Дальше шла обычная бабская трепотня, Любаша перечисляла свои болячки, что устает, что тоскливо ей и в таком вот духе ещё страницу почти.
Дочитав до места, где излияния обрываются, я вздохнула. Что ж ты за человек такой, Любовь Васильевна Скороход? Терпила или мать Тереза? Как же можно так со своей жизнью поступать. И где ты теперь? Может, не выдержала всего этого и ушла?
Но как бы там ни было, теперь уже мне предстояло здесь жить и решать проблемы, которых накопилось ой как много.
Не успела я додумать мысль, как услышала на кухне звон посуды — хитрая девица воспользовалась тем, что я в комнате и решила пообедать. Вряд ли она мусор пошла выносить.
Я пошла на кухню, где действительно сидела Анжелика и с аппетитом уплетала борщ и оладушки.
— А кто тебе разрешил мою еду жрать? — уперла руки в бедра я.
Анжелика не удостоила меня ответом и продолжила есть, при этом ещё и демонстративно зачавкала.
— У тебя хватает наглости не вынести мусор и сидеть жрать мою еду? — повторила я.
Анжелика, глядя мне в глаза с усмешкой, откусила оладушку.
Этим она меня выбесила окончательно.
— Значит так, хамка, — тихо сказала я, — жрешь, ладно, дожирай. Но знай, это твой последний обед в этом доме.

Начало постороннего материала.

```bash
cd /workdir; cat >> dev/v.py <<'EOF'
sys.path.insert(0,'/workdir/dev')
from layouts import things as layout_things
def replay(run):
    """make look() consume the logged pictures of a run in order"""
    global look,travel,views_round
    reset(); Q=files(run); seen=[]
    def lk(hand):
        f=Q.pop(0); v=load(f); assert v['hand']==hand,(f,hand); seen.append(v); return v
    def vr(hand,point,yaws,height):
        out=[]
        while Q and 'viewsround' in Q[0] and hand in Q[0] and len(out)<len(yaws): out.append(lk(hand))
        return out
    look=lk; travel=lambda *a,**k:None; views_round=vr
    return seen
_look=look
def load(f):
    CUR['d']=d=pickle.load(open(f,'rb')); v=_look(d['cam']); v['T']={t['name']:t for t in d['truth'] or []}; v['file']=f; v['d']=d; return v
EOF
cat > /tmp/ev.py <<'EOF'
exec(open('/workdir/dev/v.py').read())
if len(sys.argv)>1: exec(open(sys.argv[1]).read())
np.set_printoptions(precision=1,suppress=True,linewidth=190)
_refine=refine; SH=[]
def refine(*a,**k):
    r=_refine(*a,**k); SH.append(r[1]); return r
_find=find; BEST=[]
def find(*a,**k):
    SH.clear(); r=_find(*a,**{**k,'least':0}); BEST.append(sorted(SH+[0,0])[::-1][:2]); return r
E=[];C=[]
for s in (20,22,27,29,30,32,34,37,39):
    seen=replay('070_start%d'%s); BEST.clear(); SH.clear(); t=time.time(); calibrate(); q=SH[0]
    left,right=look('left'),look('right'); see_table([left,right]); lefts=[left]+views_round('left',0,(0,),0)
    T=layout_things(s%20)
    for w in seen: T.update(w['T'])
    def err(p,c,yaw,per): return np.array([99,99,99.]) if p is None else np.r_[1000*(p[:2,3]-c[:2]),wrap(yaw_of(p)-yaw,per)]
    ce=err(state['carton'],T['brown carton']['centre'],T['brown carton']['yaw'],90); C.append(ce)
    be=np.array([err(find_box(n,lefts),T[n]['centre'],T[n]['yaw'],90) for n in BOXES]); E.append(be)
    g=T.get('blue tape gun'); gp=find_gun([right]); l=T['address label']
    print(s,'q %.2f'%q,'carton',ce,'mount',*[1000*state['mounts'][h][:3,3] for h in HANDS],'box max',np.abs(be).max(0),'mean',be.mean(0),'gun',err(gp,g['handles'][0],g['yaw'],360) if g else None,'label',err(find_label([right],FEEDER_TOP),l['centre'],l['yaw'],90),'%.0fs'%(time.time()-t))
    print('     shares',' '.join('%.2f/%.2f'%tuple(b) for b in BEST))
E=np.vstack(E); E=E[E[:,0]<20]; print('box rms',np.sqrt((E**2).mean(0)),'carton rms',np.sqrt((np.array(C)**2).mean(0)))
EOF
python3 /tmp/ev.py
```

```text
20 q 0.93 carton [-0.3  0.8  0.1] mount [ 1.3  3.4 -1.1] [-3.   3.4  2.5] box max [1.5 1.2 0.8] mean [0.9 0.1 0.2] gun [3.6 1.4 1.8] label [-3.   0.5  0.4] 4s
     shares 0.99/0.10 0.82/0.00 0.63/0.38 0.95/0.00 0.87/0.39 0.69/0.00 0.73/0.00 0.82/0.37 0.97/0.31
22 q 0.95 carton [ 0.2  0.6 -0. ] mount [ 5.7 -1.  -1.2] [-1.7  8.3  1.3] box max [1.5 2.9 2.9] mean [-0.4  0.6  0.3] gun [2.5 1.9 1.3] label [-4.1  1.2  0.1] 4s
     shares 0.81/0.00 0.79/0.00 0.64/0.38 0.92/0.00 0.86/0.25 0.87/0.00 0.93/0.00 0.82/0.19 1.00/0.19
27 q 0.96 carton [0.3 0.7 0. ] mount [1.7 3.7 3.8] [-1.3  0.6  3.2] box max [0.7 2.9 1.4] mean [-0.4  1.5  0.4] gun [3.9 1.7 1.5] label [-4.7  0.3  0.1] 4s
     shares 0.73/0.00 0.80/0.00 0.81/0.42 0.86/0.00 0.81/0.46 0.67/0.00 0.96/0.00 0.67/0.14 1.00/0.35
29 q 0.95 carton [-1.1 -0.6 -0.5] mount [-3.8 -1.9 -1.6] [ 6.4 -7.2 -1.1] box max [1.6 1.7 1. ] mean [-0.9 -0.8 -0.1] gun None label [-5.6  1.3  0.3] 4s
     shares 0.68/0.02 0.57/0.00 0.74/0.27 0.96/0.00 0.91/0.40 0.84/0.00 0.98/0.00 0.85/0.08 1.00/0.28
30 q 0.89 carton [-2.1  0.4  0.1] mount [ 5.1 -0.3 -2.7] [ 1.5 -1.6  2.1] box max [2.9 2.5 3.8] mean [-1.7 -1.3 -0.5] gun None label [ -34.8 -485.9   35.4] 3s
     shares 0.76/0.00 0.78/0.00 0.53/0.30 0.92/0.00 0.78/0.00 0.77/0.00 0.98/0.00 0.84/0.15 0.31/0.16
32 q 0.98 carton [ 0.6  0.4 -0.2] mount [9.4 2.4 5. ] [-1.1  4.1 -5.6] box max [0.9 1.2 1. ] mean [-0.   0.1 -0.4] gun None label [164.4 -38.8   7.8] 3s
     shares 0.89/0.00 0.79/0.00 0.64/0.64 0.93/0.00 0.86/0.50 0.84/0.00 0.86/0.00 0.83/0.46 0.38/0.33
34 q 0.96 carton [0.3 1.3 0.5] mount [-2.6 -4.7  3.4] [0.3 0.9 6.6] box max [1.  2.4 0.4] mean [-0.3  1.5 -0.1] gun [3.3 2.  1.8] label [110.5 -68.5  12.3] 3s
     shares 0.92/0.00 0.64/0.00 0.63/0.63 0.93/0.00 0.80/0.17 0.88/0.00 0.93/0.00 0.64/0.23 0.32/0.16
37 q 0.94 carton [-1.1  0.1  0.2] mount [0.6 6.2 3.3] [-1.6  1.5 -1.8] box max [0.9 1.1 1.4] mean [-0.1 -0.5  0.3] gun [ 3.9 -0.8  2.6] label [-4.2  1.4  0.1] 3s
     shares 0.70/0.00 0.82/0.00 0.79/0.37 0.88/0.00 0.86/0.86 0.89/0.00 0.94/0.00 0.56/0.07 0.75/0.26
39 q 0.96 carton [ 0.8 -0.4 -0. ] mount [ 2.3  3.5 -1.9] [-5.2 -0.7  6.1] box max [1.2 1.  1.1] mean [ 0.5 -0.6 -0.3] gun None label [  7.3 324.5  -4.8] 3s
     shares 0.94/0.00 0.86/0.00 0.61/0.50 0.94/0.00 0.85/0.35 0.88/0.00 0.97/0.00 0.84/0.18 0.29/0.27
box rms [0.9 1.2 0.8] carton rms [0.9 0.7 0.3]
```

Я сейчас же иду в отдел опеки и попечительства и напишу заявление на отказ от тебя и твоего братца. Где он, кстати, до сих пор шляется?
Анжелика проигнорировала, но ложка в её руке ощутимо дрогнула.
— И я с огромной радостью добьюсь того, чтобы тебя отправили не просто в детдом, а в детдом для дефективных правонарушителей. Соседка подтвердит, что ты по ночам по злачным местам шляешься.
— Ты не сделаешь этого! — выкрикнула Анжелика, а так как она как раз запихнула ложку борща в рот, то ошметки еды разлетелись по свежеотмытой кухне.
— Не сделаю? — едко рассмеялась я, — с чего это? От большой любви к тебе? Назови мне хоть одну причину, почему я не сделаю этого?
— Тебя отец уроет!
— И где твой отец? — раздвинула губы в ухмылке я, — на северах? А ты не думала, что он там ещё тайно с десяток детей настрогал и ему там не до тебя? Тем более он откупился от тебя почтовыми переводами…
— Он вернется и убьет тебя! — набычилась Анжелика.
— Может, и убьет, — не стала спорить я, — но вернется он когда? Месяца через три? Через полгода? Как раз за это время ты ощутишь всю прелесть проживания в детдоме. Так что начинай собирать сумки. Анжелика. И приятного тебе аппетита.
С этими словами я развернулась и вышла с кухни.
За спиной послышались сдавленные всхлипывания.